The Many Complications One May Encounter In Craniotomy

Craniotomy surgery is a life changing procedure in which a flap in the bone is removed from your skull to have access to your brain. This critical procedure is done if you are suffering from serious injuries to your head like brain lesions or brain injuries. It can also be done for treatment of many neurological complications such as Parkinsonís, epilepsy and many more. Here are some of the complications that could occur to you during/after craniotomy.


Usually, infections occur in the area of the head known as the scalp. This will then need to be dressed or removed with the use of a stitch and/or antibiotics. Deeper infection may go to your bones, which may need to be removed and a plastic plate inserted after about six months.

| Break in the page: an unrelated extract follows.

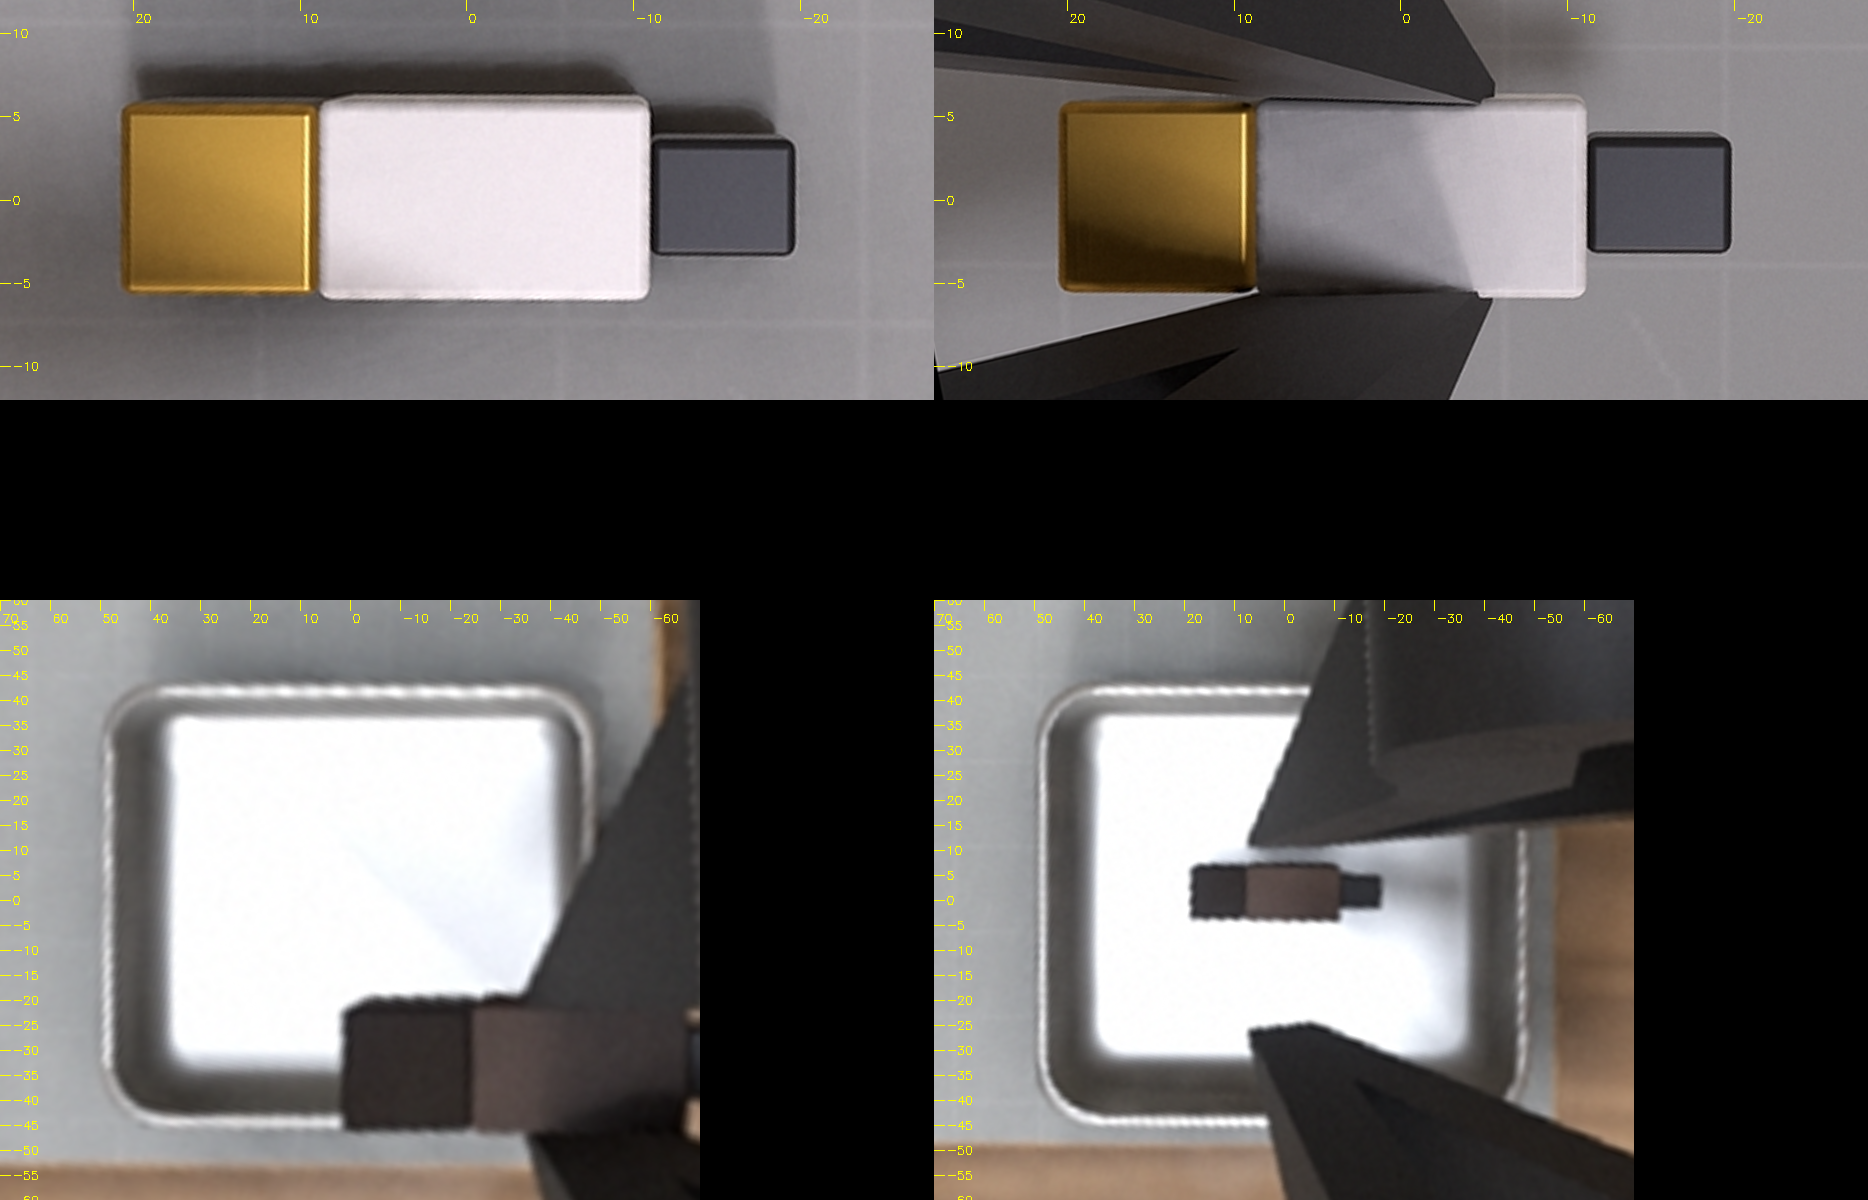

Deeper types of infection may affect the CSF (cerebrospinal fluid) around the brain, which is called meningitis.


Postoperative bleeding is the most dangerous problem that can happen to you after cranial surgery. When an operation is completed, there is no bleeding and it is then safe to close. However, delayed bleeding can also occur, most often within the first twenty four hours after surgery. This may occur if your blood pressure becomes too high, if you are taking up blood thinning drugs (which should have been stopped preoperatively), if you get agitated for no obvious reason.

Postoperative bleeding can be an emergency if you ever become unconscious or develop a deficit such as arm and leg weakness. This will usually require an urgent trip back to theatre to prevent a permanent deficit (or stroke).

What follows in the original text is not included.